Nouvelle condamnation pour Nazanin Zaghari-Ratcliffe. L'Irano-Britannique de 42 ans a été condamnée lundi à un an de prison et un an d'interdiction de quitter l'Iran pour avoir «participé à un rassemblement devant l'ambassade d'Iran à Londres» en 2009, un acte considéré comme une «propagande» contre le pays. Cette nouvelle sentence survient un mois après que la quadragénaire a fini de purger une peine de cinq ans de prison, accusée d'avoir comploté pour renverser la République islamique. Depuis sa sortie de prison en raison de la pandémie de Covid-19, elle est assignée à résidence chez ses parents et a pendant plusieurs jours dû porter un bracelet électronique.

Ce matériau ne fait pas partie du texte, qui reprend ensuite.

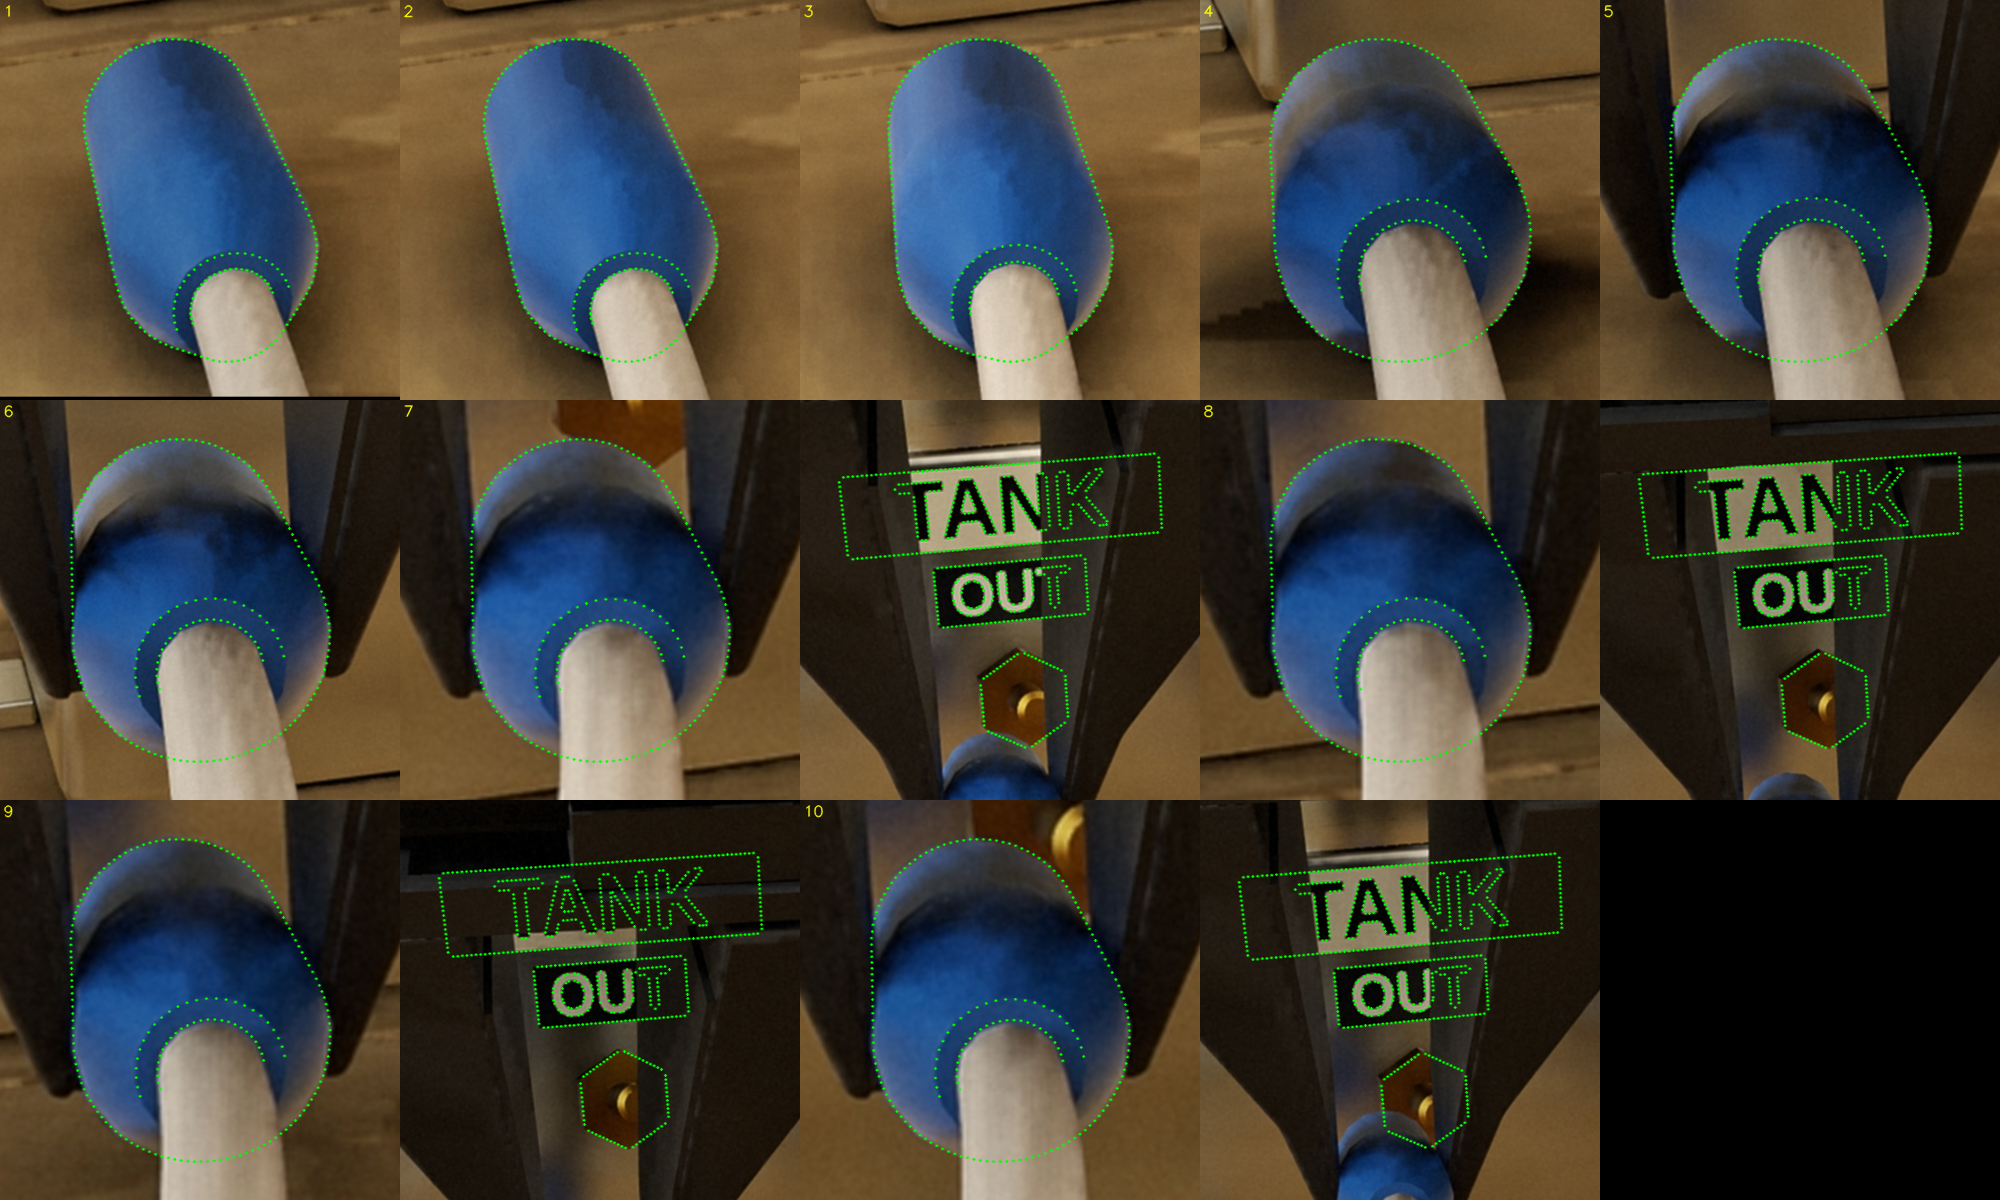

Le Premier ministre britannique Boris Johnson a dénoncé lundi cette nouvelle condamnation. «Je pense que ce n'est pas normal du tout que Nazanin soit condamnée à une peine supplémentaire de prison», a-t-il déclaré, assurant que le Royaume-Uni comptait «travailler très dur» pour obtenir sa libération. Son mari Richard Ratcliffe a également dénoncé cette peine de prison supplémentaire, y voyant «clairement une tactique de négociation» en pleines tractations entre l'Iran et les grandes puissances internationales pour sauver l'accord de 2015 sur le nucléaire iranien.

Arrêtée avec sa fille

Nazanin Zaghari-Ratcliffe, cheffe de projet pour la Fondation Thomson Reuters, a été arrêtée en 2016 à Téhéran, alors qu'elle rendait visite à sa famille avec sa fille alors âgée d'un an. La situation de cette binationale -un statut qui n'est pas reconnu par l'Iran- alimente les tensions entre le Royaume-Uni et l'Iran : outre l'accord de Vienne, Richard Ratcliffe a par le passé évoqué une dette de Londres envers Téhéran, après n'avoir pas livré les chars commandés et payés plus(...)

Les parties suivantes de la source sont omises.